You’re supposed to pronounce the title as if were a fancy French disease – malaaaiiize cooveeeed. Someone asks you what’s wrong, you say “Ahhh j’ai la malaise covid.” Symptoms? A strange blend of ennui and anxiety. Distorted passage of time. Weight gain. Fatigue. Fog… the list goes on.
What is it about this time? I am fortunate in that I don’t live in a geography that has had mandatory lock-downs and quarantine. Even now, the messaging about masks is somewhat unclear. They are suggested, or recommended. Not mandatory. But in spite of this, I have not gone very far from home, very often. And yet I am tired. When I passed 50 (okay, 45…) 10 pm became the new midnight. Now it’s 9 pm. But I don’t sleep. Not well. My activity level varies quite a bit. (Remind me to tell you about last summer’s epic paddle boarding accident that ended up in a torn medial ligament in my right knee. Now the left one is blown – epic kayak accident. Not walking very far right now, and maybe this is a sign to avoid water sports…) Suffice to say, I’ve run the diagnostics and other than depression and a serious contender in Fibromyalgia, there’s something about living on Covid Earth that drains me, drains us? Tell me I’m not alone.

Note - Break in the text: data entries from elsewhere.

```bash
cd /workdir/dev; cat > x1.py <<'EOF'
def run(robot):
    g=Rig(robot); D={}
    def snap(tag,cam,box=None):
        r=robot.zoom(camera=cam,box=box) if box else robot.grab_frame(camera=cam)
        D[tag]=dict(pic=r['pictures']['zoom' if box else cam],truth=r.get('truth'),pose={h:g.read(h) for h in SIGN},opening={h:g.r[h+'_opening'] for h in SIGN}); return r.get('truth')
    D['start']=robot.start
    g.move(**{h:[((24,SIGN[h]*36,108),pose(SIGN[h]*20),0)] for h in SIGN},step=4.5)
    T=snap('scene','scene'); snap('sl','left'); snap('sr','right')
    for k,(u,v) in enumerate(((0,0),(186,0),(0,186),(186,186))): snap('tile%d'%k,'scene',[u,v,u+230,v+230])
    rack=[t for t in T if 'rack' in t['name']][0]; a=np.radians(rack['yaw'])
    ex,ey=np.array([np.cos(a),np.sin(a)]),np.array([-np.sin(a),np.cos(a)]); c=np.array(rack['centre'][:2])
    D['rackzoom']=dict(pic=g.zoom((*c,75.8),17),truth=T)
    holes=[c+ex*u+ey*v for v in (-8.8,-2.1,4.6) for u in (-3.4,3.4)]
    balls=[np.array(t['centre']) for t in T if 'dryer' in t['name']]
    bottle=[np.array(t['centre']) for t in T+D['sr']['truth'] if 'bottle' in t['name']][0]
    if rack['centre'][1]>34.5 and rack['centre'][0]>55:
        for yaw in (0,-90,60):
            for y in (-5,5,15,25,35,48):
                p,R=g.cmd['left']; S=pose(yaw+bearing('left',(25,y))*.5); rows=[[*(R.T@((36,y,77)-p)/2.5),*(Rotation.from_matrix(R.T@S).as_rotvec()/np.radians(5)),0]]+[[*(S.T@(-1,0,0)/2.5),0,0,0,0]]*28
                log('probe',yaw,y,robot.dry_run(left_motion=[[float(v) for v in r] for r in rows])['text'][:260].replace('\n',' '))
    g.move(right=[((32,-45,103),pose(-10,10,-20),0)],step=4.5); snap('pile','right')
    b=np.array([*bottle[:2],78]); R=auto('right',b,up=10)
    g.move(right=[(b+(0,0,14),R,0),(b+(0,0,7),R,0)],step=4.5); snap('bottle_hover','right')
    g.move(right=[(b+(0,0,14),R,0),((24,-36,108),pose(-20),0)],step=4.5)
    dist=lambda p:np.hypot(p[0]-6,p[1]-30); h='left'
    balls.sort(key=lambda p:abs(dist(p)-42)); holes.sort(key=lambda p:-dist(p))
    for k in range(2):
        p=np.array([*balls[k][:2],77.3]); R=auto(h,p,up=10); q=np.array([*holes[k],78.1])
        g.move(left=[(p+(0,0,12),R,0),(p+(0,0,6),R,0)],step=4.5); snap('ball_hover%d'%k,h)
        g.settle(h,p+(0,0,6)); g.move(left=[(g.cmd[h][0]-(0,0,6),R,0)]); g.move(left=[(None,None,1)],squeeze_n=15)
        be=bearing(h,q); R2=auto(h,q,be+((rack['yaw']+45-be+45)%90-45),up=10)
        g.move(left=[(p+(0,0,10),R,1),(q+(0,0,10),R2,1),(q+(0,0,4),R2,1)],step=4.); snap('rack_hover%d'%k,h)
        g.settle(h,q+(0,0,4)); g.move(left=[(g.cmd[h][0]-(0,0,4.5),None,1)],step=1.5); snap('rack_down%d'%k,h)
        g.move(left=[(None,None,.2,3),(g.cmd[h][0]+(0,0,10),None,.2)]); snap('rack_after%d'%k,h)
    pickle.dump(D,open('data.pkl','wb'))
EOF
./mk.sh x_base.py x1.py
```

Our Chief Medical Officer of Health (a brilliant doctor by name of Dr Deena Hinshaw – someone put her up for an Order of Alberta!) has made mention of ‘covid fatigue’. Some of what she was referring to was our collective tiredness with the restrictions, the slowed economy, the changes to travel, and so on. But there’s also the tiredness, the fatigue – the malaise – that seems to be gripping me, and many in my network. Maybe it’s a slightly-below-awareness sense that the world, for the most part, ground to a halt, and is not entirely sure how to start back up again. Maybe it’s the slower pace of things infusing our being and we just realized just how damned exhausting life was back in endless-consumption capitalism land? Maybe this is a grand experiment in existential dread.